In the 2000 A.I.A. Guide to New York City the building was described as "an insipid box unrelated to any cultural values."

In 2006, Aby Rosen offered to restore the building to its original appearance, but made the offer contingent upon being able to construct a 30-story glass tower on top of the galleries. The tower was designed by Norman Foster and supported by prominent figures such as Jeff Koons, Tory Burch, and Ronald Perelman. However, many in New York disliked the proposed design. After Manhattan Community Board 7 voted against the proposal in October 2006, the New York City Landmarks Commission also reviewed the proposal and rejected it in January 2007. Rosen and Foster then proposed a new, six story addition in May 2008, and in November 2009 a smaller, five story addition was accepted. The proposal had not been started in 2013 and Aby Rosen put the property on the market.

In 2019 Ramy Brook, a fashion house, opened a flagship store at the location.

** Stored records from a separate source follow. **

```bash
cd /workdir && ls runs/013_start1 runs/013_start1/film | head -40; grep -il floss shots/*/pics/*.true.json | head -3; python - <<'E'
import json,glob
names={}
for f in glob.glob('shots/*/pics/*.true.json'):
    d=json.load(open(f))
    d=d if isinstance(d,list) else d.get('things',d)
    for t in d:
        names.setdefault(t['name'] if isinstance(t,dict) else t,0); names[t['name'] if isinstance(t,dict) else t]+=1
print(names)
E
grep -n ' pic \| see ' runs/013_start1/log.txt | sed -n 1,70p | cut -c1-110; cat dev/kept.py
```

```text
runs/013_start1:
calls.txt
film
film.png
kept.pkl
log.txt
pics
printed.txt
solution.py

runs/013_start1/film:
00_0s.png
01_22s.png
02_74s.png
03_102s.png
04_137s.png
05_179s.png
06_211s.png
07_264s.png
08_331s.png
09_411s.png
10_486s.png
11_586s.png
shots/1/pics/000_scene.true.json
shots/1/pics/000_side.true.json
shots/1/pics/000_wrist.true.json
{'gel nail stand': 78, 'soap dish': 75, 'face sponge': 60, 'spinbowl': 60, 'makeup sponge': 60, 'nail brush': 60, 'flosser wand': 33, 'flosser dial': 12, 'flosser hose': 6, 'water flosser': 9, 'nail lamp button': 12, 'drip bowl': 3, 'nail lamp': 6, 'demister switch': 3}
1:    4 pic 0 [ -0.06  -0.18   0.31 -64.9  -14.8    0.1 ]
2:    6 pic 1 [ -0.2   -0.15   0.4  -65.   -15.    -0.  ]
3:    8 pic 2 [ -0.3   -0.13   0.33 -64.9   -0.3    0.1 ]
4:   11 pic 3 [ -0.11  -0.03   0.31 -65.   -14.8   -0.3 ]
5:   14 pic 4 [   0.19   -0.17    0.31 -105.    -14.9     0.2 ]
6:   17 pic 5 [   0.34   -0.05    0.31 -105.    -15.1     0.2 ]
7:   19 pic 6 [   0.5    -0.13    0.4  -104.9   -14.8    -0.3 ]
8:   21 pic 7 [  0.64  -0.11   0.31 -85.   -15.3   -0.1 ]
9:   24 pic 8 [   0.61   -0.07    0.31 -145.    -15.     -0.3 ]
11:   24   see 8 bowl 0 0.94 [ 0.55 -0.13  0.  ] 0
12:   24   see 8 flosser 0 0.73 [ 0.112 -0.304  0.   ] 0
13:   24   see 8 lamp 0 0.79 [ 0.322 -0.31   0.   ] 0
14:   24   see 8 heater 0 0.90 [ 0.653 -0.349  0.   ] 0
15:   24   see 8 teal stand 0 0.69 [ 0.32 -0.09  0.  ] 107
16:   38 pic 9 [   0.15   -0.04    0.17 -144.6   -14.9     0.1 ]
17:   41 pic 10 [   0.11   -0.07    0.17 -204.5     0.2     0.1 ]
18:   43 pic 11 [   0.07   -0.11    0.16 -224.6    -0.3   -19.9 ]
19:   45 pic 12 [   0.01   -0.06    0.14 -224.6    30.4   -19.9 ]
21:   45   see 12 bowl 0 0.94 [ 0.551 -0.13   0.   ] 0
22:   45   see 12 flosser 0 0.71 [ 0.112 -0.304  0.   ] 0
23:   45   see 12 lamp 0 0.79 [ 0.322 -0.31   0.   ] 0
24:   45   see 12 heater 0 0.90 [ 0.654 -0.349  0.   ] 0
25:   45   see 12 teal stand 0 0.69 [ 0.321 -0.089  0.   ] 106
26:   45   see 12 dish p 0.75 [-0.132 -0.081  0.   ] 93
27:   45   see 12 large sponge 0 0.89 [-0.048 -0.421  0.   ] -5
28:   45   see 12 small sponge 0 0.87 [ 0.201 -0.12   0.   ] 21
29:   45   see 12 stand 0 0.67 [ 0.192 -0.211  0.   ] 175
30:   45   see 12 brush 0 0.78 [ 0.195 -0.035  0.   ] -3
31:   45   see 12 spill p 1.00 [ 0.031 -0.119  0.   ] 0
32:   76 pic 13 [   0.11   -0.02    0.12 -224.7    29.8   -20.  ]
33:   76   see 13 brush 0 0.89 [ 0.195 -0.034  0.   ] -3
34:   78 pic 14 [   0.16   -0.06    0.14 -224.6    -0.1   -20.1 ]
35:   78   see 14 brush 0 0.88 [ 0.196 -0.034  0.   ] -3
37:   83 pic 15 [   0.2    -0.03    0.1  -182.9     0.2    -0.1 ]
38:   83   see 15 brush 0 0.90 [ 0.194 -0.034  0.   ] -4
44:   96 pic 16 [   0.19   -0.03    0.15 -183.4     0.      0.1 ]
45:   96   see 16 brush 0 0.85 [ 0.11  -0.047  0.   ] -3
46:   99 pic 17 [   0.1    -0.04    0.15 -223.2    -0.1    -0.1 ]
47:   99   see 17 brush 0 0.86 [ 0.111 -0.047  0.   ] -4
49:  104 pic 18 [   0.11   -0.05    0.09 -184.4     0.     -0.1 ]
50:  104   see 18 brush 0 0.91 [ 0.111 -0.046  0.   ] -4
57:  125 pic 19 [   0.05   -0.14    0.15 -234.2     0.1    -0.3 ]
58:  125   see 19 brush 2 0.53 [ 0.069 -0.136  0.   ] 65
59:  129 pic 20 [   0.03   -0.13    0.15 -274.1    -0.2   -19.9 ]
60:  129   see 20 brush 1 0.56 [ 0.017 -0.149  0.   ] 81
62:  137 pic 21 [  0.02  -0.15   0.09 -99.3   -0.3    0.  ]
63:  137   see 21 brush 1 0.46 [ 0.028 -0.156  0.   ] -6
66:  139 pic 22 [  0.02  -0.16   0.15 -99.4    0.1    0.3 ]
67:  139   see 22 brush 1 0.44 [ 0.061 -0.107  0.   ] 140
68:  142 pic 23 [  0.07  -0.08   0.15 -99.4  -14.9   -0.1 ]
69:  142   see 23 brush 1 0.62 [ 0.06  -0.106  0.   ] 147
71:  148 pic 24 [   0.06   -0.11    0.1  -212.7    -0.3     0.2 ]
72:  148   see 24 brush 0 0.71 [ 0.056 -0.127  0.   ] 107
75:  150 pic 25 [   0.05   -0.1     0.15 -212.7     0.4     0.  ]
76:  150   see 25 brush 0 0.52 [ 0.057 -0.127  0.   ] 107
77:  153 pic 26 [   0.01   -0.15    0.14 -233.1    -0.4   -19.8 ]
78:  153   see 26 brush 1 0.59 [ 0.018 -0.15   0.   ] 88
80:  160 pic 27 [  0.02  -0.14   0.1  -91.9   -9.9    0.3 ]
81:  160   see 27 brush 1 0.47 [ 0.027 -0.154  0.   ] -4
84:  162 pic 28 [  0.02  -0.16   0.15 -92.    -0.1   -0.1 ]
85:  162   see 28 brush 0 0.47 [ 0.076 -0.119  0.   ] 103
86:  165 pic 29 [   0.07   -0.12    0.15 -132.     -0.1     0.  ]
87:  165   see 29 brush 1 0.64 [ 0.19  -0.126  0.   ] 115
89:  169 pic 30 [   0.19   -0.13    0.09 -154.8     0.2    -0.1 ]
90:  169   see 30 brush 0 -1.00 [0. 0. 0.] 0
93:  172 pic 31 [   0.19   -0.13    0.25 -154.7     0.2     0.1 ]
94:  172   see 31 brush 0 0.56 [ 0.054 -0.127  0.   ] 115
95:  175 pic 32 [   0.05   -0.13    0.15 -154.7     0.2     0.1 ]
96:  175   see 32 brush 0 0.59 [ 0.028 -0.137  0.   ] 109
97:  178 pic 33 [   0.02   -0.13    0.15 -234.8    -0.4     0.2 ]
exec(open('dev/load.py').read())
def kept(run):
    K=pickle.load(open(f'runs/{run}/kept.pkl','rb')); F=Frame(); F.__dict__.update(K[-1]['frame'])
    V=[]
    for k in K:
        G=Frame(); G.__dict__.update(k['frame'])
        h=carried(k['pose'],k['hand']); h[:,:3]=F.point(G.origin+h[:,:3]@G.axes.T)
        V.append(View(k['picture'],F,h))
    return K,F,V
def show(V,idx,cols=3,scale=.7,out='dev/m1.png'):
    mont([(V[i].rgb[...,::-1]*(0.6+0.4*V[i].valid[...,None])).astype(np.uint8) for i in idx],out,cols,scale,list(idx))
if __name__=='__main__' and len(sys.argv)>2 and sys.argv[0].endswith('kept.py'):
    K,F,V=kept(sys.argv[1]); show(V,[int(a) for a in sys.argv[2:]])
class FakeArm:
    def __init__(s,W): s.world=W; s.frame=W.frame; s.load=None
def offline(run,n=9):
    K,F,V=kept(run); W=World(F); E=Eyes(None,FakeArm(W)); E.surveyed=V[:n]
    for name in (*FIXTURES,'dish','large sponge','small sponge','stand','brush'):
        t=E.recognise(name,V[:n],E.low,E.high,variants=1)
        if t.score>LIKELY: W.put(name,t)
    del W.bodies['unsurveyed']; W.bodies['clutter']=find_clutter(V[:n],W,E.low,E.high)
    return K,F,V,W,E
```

Rosen's company, RFR Holding, obtained a $238 million commercial mortgage-backed security loan for the building in 2021. At the time, Rosen was spending money to renovate the building and attract art-related tenants. Two women's clothing stores leased space at 980 Madison Avenue in early 2023. RFR proposed leasing 85 percent of the building's space to Bloomberg Philanthropies in October 2023, displacing Gagosian from the site.